A partir de 1º de julho, todos os residentes da UE podem usar documentação em papel ou digital, chamada de Certificado Digital COVID da UE, para entrar no quarteirão ou viajar sem restrições dentro de suas fronteiras. O certificado prova que o viajante foi vacinado contra a Covid-19, recebeu um resultado negativo no teste ou se recuperou da doença. É gratuito, está disponível em inglês e em todos os idiomas da UE e possui um código QR.

Fundamentalmente, certifica apenas quatro vacinas, todas autorizadas pela Agência Europeia de Medicamentos. Eles são:

  • Comirnaty (BioNTech / Pfizer)
  • Spikevax (moderno)
  • Vaxzevria (AstraZeneca)
  • Janssen (Johnson e Johnson)

Nenhuma outra vacina é elegível ainda, embora várias, incluindo o Sputnik V da Rússia, estejam sob revisão.

Por que Covishield não faz parte do programa da UE?

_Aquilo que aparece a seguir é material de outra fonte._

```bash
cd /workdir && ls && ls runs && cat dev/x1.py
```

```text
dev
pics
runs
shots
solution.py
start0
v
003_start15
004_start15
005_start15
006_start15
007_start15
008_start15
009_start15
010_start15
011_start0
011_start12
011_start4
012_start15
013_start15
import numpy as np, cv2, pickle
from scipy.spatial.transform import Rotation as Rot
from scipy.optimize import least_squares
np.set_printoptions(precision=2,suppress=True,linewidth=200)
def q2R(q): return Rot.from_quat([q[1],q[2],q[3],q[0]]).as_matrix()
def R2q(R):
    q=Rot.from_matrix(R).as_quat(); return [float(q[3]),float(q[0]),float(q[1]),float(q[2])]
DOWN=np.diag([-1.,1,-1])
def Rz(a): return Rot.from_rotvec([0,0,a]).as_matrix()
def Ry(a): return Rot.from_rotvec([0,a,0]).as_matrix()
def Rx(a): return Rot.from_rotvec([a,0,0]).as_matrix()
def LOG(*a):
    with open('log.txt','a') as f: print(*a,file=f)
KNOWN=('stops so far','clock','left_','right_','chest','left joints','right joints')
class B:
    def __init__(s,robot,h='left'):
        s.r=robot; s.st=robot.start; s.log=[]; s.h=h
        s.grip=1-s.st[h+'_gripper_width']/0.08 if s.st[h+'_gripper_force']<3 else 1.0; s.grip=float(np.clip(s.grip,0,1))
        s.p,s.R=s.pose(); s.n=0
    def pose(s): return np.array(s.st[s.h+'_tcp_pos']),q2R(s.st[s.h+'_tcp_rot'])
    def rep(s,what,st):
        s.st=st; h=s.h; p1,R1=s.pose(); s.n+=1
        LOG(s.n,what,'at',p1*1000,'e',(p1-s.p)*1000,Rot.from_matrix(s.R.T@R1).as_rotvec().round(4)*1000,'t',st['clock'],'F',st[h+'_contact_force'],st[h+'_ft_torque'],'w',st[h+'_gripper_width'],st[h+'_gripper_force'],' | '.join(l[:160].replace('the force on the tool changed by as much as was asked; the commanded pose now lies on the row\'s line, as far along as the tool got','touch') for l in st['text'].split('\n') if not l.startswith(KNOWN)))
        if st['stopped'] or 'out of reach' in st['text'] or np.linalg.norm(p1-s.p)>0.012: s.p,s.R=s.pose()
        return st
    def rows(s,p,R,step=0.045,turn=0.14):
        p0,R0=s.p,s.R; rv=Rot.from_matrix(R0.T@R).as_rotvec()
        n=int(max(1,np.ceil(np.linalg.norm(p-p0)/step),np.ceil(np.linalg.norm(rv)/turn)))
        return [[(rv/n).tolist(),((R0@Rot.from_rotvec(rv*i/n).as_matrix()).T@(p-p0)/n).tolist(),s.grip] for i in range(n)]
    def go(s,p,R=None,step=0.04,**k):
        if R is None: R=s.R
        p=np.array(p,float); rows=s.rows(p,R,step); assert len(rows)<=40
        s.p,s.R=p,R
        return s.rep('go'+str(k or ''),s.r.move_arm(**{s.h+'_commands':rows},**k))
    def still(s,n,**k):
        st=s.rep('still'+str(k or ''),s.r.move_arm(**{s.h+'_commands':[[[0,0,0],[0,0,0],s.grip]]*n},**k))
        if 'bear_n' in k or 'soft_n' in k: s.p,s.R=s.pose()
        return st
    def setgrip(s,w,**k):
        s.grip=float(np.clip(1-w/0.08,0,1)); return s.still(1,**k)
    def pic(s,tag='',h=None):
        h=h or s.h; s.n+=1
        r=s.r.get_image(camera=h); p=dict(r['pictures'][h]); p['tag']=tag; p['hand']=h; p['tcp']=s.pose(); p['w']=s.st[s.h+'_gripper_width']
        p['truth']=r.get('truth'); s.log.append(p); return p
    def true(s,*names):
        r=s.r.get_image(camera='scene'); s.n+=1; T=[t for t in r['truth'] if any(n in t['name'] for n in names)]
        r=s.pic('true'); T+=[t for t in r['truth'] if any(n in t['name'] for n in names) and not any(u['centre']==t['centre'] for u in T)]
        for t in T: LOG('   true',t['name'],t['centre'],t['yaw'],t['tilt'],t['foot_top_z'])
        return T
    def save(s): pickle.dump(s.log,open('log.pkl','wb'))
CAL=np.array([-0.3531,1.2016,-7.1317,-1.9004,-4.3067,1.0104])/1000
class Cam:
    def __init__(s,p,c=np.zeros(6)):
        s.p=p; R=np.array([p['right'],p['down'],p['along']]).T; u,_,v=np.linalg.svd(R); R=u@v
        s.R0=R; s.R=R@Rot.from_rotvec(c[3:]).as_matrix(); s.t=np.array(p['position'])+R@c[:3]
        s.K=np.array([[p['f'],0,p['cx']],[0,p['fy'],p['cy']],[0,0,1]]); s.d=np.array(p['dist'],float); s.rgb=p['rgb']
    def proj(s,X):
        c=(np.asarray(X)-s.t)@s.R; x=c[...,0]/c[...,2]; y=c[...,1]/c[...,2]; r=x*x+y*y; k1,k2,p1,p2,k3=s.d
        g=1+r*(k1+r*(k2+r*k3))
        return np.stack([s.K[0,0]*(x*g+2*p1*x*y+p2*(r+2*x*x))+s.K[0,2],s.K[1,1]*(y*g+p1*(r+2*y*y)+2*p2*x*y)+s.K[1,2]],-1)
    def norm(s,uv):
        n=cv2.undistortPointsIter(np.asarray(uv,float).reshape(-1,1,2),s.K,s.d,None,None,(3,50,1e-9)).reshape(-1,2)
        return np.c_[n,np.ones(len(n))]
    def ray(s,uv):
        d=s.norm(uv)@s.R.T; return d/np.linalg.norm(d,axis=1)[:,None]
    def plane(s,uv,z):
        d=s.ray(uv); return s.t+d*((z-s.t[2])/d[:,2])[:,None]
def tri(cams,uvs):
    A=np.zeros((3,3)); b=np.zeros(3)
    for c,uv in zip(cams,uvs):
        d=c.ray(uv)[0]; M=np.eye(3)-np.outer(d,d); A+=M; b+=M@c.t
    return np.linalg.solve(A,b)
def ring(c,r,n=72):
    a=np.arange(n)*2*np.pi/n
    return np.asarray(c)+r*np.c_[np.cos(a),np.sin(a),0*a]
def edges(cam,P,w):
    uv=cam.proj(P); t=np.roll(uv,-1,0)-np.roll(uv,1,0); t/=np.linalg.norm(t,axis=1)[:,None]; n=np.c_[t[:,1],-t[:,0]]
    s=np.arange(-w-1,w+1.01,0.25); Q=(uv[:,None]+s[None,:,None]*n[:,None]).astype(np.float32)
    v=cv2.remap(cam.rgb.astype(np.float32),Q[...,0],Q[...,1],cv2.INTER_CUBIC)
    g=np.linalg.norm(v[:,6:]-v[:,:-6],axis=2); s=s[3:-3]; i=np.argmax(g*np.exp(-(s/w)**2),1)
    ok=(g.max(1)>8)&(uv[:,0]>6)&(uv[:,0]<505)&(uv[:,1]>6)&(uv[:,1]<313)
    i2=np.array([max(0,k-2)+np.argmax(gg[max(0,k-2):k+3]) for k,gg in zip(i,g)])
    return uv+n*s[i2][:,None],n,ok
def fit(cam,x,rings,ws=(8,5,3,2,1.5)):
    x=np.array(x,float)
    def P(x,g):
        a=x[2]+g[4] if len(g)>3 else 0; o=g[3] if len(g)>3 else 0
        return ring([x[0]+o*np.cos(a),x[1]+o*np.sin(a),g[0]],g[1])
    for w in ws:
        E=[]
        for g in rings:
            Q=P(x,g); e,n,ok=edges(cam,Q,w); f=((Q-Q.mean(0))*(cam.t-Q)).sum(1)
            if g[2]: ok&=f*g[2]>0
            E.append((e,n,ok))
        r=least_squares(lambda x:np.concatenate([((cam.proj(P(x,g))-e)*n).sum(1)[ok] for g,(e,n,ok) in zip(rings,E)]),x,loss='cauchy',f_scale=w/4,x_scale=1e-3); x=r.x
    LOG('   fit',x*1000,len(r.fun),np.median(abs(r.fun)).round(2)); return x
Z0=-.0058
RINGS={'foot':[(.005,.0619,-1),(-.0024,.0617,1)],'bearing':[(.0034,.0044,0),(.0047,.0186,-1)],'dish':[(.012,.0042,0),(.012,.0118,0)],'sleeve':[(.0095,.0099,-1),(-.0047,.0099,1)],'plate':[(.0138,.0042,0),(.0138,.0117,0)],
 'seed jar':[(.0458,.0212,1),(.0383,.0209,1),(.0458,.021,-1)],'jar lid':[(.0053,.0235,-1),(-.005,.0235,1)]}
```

De acordo com a Agência Europeia de Medicamentos (EMA), a exclusão depende do fato de Covishield não ter obtido autorização para ser comercializado na Europa; apenas quatro vacinas o têm. Uma vez que o foco da Covishield tem sido fornecer à Índia e a outros países que não podem obter as outras injeções, mais caras e difíceis de armazenar, não há razão para que ela tenha solicitado anteriormente essa autorização.

Covishield é a versão biologicamente idêntica, mas feita na Índia, da Vaxzevria, a marca europeia da vacina AstraZeneca. No entanto, cada marca deve fornecer seus próprios dados de eficácia e, mais importante, solicitar sua própria autorização às autoridades competentes. O Serum Institute ainda não publicou os resultados completos dos testes.

“Eu tratei disso no mais alto nível e espero resolver esse assunto em breve”, tweetou O CEO da Serum, Adar Poonawalla, que recentemente retornou à Índia após um hiato de dois meses no Reino Unido. “Tanto com os reguladores quanto no nível diplomático com os países”.

De acordo com seu site, a EMA não tem nenhum pedido de autorização de mercado atual. No entanto, não está claro se Poonawalla tem vantagem, mesmo nos “níveis mais altos”, para apressar a UE a autorizar sua vacina tão rapidamente.